Home favourite Nick Griggs, Denmark’s Joel Ibler Lilleso and Spain’s Pol Oriach all won distance running titles in Tallinn this summer and, naturally, are expected to be to the fore over the four-lap 6km course on the Sport Ireland Campus.

Griggs, the European U20 3000m champion who doesn’t turn 17 until the Saturday after the Championships, was impressive when winning the Irish U20 title last month. He was every bit as impressive in the 3000m in the Estonian capital, deploying a potent sprint finish to win the gold medal despite being the youngest athlete in the field.

The Ulsterman has an emotional motivation for doing well in what will be the first major continental competition to be held in Ireland since the SPAR European Cross Country Championships were staged in Dublin 12 years ago.

His brother Josh, also an accomplished runner and gaelic footballer, died in a workplace accident just a few weeks before his younger sibling triumphed in Estonia.

“Josh had a massive impact on me. If anyone has an older brother, you always try and mimic them and do whatever they do. I've just always wanted to be exactly like him. Me and Josh actually talked about this a few times, he is a big reason for when I started running.

"He encouraged me to come with him and do everything with him, we would have done a few sessions together when I was in first year and he would have always spurred me on,” reflected Griggs recently.

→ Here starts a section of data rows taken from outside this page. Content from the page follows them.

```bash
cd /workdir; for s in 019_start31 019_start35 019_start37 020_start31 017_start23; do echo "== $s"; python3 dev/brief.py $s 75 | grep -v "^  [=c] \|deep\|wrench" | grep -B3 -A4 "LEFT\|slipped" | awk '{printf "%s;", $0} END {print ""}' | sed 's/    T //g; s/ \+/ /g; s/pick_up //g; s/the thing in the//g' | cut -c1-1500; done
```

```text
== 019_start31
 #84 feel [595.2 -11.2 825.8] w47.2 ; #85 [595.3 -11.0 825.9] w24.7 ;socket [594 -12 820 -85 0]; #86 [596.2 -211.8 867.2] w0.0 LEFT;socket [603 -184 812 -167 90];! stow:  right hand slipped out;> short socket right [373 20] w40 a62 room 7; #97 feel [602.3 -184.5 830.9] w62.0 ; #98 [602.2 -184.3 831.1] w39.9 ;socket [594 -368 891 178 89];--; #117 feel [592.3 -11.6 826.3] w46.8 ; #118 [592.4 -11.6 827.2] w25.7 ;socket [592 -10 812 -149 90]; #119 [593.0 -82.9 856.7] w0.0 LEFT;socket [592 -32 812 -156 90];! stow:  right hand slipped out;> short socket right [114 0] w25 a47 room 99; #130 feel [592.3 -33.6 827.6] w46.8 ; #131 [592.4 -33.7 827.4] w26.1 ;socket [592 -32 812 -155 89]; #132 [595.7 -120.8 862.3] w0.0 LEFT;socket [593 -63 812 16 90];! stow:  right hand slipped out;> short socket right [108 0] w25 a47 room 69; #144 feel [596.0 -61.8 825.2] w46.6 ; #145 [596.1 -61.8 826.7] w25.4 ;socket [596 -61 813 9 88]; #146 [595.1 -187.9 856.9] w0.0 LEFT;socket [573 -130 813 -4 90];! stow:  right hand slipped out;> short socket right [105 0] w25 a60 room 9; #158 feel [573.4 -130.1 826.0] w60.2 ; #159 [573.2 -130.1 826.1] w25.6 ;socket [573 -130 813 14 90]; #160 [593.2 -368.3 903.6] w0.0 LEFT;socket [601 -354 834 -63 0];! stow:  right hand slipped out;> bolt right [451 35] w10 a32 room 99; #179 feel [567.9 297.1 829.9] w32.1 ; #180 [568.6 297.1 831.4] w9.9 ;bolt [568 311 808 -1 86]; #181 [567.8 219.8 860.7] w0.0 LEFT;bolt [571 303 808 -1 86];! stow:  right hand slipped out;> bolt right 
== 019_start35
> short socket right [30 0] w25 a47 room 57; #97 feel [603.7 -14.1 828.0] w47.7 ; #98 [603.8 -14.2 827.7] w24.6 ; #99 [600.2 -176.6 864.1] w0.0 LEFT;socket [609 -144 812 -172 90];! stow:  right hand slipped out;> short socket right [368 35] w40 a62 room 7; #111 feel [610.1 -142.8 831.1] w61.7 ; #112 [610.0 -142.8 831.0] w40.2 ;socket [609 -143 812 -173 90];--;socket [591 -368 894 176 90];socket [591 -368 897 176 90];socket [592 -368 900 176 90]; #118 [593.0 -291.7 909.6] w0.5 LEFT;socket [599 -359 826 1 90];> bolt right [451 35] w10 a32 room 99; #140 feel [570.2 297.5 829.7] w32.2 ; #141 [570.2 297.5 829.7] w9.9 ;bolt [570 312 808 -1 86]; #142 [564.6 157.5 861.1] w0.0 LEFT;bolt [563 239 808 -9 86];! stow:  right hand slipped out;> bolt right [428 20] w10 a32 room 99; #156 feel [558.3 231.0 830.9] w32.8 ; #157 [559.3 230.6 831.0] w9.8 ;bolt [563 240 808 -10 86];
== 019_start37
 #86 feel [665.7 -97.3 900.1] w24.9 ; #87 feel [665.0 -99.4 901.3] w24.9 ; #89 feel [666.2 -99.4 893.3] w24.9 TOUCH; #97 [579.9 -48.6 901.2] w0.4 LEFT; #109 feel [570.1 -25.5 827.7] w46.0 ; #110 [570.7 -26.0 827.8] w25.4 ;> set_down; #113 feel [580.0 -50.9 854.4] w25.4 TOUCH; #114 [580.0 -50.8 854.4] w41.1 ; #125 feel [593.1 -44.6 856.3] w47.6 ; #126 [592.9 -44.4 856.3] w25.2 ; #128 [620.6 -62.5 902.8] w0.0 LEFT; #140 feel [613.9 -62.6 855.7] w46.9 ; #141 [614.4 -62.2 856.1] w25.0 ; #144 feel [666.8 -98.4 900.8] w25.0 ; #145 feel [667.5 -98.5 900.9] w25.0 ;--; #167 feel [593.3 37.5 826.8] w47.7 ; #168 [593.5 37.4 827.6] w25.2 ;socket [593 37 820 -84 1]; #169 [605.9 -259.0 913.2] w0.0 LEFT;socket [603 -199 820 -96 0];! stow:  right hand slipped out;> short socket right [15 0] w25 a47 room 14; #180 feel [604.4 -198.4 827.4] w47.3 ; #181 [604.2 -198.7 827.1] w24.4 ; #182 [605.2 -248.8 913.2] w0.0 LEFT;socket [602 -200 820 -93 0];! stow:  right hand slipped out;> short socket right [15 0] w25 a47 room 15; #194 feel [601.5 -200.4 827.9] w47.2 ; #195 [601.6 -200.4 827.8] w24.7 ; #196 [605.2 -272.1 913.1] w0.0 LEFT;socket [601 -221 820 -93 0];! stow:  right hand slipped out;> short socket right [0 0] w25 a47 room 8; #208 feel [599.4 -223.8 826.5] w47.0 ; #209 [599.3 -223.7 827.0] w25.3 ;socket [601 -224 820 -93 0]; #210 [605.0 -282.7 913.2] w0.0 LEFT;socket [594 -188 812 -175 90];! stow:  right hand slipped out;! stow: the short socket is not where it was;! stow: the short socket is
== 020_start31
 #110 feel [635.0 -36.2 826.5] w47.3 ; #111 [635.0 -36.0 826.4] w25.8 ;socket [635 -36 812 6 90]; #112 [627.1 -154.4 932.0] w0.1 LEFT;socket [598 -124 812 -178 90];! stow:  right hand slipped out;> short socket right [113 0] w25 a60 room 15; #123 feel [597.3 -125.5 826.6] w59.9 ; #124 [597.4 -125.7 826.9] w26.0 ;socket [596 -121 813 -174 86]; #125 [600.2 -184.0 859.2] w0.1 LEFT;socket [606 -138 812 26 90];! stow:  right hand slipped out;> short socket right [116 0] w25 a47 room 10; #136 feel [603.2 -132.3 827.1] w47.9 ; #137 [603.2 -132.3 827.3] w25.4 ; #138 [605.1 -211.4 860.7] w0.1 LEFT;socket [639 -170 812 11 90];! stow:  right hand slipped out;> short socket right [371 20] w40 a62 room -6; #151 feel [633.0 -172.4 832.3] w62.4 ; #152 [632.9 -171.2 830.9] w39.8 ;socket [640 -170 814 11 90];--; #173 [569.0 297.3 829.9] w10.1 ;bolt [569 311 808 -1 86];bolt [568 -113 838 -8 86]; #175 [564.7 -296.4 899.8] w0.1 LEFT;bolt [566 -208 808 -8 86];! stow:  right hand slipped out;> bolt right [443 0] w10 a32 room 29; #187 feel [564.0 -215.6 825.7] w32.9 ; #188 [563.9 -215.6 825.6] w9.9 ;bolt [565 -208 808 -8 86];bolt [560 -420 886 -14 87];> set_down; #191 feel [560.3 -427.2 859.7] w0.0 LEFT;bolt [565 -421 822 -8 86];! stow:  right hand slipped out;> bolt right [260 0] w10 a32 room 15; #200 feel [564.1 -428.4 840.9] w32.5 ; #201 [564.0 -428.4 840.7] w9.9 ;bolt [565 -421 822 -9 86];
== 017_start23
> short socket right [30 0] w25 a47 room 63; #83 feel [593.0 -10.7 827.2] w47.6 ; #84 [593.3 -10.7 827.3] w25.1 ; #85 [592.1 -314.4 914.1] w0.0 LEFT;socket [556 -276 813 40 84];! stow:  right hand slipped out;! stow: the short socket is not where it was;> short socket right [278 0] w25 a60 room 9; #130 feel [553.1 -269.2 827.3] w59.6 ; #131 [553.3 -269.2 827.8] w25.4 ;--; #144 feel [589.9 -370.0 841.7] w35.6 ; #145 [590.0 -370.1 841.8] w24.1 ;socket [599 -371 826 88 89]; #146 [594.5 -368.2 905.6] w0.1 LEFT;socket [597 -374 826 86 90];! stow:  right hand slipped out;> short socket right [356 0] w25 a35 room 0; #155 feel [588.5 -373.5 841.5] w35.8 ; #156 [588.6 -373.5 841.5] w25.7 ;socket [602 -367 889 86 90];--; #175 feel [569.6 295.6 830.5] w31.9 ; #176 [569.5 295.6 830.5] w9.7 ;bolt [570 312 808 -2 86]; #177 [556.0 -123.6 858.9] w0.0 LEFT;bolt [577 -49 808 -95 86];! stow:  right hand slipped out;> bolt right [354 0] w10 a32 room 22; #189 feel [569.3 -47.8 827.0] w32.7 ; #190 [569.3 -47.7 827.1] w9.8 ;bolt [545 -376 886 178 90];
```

Ireland have only ever won two individual bronze medals in this category – Gareth Turnbull in 1998 and Efrem Gidey at the last edition in 2019 – and have never been on the podium in the team contest but this could be the year Ireland makes the podium as a collective.

The Irish team has been weakened somewhat by the late withdrawal of European U20 1500m champion Cian McPhillips due to injury but those in the know are still expecting the Irish team to challenge for team honours despite the absence of one of their star names.

Oriach and the Spaniards could be a big danger to the Irish ambitions of success on home soil.

The European U20 3000m steeplechase champion, who finished 13th as a 17-year-old in Lisbon two years ago, has been his country’s outstanding U20 runner so far this winter, winning a high quality race on home soil in his age group at the World Athletics Cross Country Tour meeting in Atapuerca. Oriach also has impressive credentials on the flat and caught the attention with a 3:37.67 1500m this summer when he was 18.

He will be joined in the Spanish team by, among others, David Cantero who ran Denmark’s Lilleso close in the 5000m in Tallinn.

In addition to Lilleso, Denmark also has the precocious 17-year-old Axel Vang Christensen, who is eligible for the U20 ranks at both the 2022 and 2023 European Cross Country Championships, in their ranks.

The latter took the silver behind Oriach in the steeplechase final and he finished in front of his compatriot at the Nordic Cross Country Championships in early November.

However, both Leleso and Christensen finished behind the Norwegian winner Abdullahi Dahir Rabi in  Tullinge and although the latter has never run internationally – having arrived in Norway several years ago as a refugee from Somalia before getting his Norwegian citizenship in September and being cleared by World Athletics to run for Norway only this week – he could certainly challenge for the medals, especially as Dahir Rani can also boast of a 5000m best of 13:49.88 which would have otherwise have seen him place third on this year's European U20 lists behind the two Danes he beat to the Nordic title. 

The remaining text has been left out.